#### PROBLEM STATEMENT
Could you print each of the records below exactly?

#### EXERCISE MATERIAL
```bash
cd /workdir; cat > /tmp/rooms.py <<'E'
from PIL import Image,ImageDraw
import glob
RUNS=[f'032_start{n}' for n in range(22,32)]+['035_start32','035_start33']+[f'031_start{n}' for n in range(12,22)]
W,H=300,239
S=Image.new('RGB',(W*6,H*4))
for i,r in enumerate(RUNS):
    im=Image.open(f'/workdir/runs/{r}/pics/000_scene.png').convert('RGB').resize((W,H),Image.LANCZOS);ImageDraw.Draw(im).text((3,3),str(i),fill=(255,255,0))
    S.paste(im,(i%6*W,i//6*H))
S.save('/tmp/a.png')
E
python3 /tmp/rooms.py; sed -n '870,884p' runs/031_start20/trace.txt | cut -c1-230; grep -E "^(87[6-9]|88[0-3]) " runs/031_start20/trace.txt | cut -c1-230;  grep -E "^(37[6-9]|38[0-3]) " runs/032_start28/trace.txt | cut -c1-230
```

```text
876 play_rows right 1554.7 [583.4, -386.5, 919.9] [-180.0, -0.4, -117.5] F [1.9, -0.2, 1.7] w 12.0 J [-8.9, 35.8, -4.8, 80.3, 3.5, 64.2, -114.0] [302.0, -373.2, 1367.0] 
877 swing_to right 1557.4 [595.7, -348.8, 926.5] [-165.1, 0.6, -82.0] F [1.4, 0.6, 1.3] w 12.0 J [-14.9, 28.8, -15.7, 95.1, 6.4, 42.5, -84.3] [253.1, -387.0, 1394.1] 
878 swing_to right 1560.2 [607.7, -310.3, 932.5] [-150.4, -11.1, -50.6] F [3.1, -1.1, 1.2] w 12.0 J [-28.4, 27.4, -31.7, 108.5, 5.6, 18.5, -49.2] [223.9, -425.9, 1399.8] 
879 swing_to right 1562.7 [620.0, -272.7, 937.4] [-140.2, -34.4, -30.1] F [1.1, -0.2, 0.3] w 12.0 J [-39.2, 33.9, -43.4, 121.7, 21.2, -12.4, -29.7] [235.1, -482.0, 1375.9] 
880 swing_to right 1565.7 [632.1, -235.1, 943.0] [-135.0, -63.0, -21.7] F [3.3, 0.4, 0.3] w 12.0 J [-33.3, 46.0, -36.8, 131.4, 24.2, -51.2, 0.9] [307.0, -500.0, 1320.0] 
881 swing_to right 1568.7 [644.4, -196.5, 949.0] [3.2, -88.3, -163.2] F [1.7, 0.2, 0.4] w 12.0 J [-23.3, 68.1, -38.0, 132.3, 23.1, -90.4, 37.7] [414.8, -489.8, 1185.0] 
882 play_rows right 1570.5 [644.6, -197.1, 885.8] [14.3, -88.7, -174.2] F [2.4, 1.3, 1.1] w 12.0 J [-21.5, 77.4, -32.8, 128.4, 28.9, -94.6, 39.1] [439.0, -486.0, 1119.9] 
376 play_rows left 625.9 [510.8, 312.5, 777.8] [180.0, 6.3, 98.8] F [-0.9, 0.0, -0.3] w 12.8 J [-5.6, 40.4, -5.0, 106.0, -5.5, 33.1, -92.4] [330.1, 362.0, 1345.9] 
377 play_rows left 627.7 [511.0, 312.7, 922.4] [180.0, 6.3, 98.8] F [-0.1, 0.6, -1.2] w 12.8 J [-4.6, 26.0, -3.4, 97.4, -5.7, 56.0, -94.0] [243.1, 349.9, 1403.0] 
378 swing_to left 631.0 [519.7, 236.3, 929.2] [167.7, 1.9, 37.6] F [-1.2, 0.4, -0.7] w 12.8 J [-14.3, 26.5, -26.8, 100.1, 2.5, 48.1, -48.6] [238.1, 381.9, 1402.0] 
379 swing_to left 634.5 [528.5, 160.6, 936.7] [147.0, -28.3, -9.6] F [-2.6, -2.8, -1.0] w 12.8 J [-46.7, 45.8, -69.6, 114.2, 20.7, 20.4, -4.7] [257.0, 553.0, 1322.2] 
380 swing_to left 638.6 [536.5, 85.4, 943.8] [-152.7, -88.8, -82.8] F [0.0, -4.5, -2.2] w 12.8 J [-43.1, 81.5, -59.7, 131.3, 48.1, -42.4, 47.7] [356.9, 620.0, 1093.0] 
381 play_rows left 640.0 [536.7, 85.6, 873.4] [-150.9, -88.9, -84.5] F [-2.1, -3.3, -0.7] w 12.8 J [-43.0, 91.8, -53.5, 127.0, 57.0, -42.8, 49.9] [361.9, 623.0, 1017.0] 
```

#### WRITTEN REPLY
```bash
cd /workdir; cat > /tmp/rooms.py <<'E'
from PIL import Image,ImageDraw
import glob
RUNS=[f'032_start{n}' for n in range(22,32)]+['035_start32','035_start33']+[f'031_start{n}' for n in range(12,22)]
W,H=300,239
S=Image.new('RGB',(W*6,H*4))
for i,r in enumerate(RUNS):
    im=Image.open(f'/workdir/runs/{r}/pics/000_scene.png').convert('RGB').resize((W,H),Image.LANCZOS);ImageDraw.Draw(im).text((3,3),str(i),fill=(255,255,0))
    S.paste(im,(i%6*W,i//6*H))
S.save('/tmp/a.png')
E
python3 /tmp/rooms.py; sed -n '870,884p' runs/031_start20/trace.txt | cut -c1-230; grep -E "^(87[6-9]|88[0-3]) " runs/031_start20/trace.txt | cut -c1-230;  grep -E "^(37[6-9]|38[0-3]) " runs/032_start28/trace.txt | cut -c1-230
```

```text
876 play_rows right 1554.7 [583.4, -386.5, 919.9] [-180.0, -0.4, -117.5] F [1.9, -0.2, 1.7] w 12.0 J [-8.9, 35.8, -4.8, 80.3, 3.5, 64.2, -114.0] [302.0, -373.2, 1367.0] 
877 swing_to right 1557.4 [595.7, -348.8, 926.5] [-165.1, 0.6, -82.0] F [1.4, 0.6, 1.3] w 12.0 J [-14.9, 28.8, -15.7, 95.1, 6.4, 42.5, -84.3] [253.1, -387.0, 1394.1] 
878 swing_to right 1560.2 [607.7, -310.3, 932.5] [-150.4, -11.1, -50.6] F [3.1, -1.1, 1.2] w 12.0 J [-28.4, 27.4, -31.7, 108.5, 5.6, 18.5, -49.2] [223.9, -425.9, 1399.8] 
879 swing_to right 1562.7 [620.0, -272.7, 937.4] [-140.2, -34.4, -30.1] F [1.1, -0.2, 0.3] w 12.0 J [-39.2, 33.9, -43.4, 121.7, 21.2, -12.4, -29.7] [235.1, -482.0, 1375.9] 
880 swing_to right 1565.7 [632.1, -235.1, 943.0] [-135.0, -63.0, -21.7] F [3.3, 0.4, 0.3] w 12.0 J [-33.3, 46.0, -36.8, 131.4, 24.2, -51.2, 0.9] [307.0, -500.0, 1320.0] 
881 swing_to right 1568.7 [644.4, -196.5, 949.0] [3.2, -88.3, -163.2] F [1.7, 0.2, 0.4] w 12.0 J [-23.3, 68.1, -38.0, 132.3, 23.1, -90.4, 37.7] [414.8, -489.8, 1185.0] 
882 play_rows right 1570.5 [644.6, -197.1, 885.8] [14.3, -88.7, -174.2] F [2.4, 1.3, 1.1] w 12.0 J [-21.5, 77.4, -32.8, 128.4, 28.9, -94.6, 39.1] [439.0, -486.0, 1119.9] 
376 play_rows left 625.9 [510.8, 312.5, 777.8] [180.0, 6.3, 98.8] F [-0.9, 0.0, -0.3] w 12.8 J [-5.6, 40.4, -5.0, 106.0, -5.5, 33.1, -92.4] [330.1, 362.0, 1345.9] 
377 play_rows left 627.7 [511.0, 312.7, 922.4] [180.0, 6.3, 98.8] F [-0.1, 0.6, -1.2] w 12.8 J [-4.6, 26.0, -3.4, 97.4, -5.7, 56.0, -94.0] [243.1, 349.9, 1403.0] 
378 swing_to left 631.0 [519.7, 236.3, 929.2] [167.7, 1.9, 37.6] F [-1.2, 0.4, -0.7] w 12.8 J [-14.3, 26.5, -26.8, 100.1, 2.5, 48.1, -48.6] [238.1, 381.9, 1402.0] 
379 swing_to left 634.5 [528.5, 160.6, 936.7] [147.0, -28.3, -9.6] F [-2.6, -2.8, -1.0] w 12.8 J [-46.7, 45.8, -69.6, 114.2, 20.7, 20.4, -4.7] [257.0, 553.0, 1322.2] 
380 swing_to left 638.6 [536.5, 85.4, 943.8] [-152.7, -88.8, -82.8] F [0.0, -4.5, -2.2] w 12.8 J [-43.1, 81.5, -59.7, 131.3, 48.1, -42.4, 47.7] [356.9, 620.0, 1093.0] 
381 play_rows left 640.0 [536.7, 85.6, 873.4] [-150.9, -88.9, -84.5] F [-2.1, -3.3, -0.7] w 12.8 J [-43.0, 91.8, -53.5, 127.0, 57.0, -42.8, 49.9] [361.9, 623.0, 1017.0] 
```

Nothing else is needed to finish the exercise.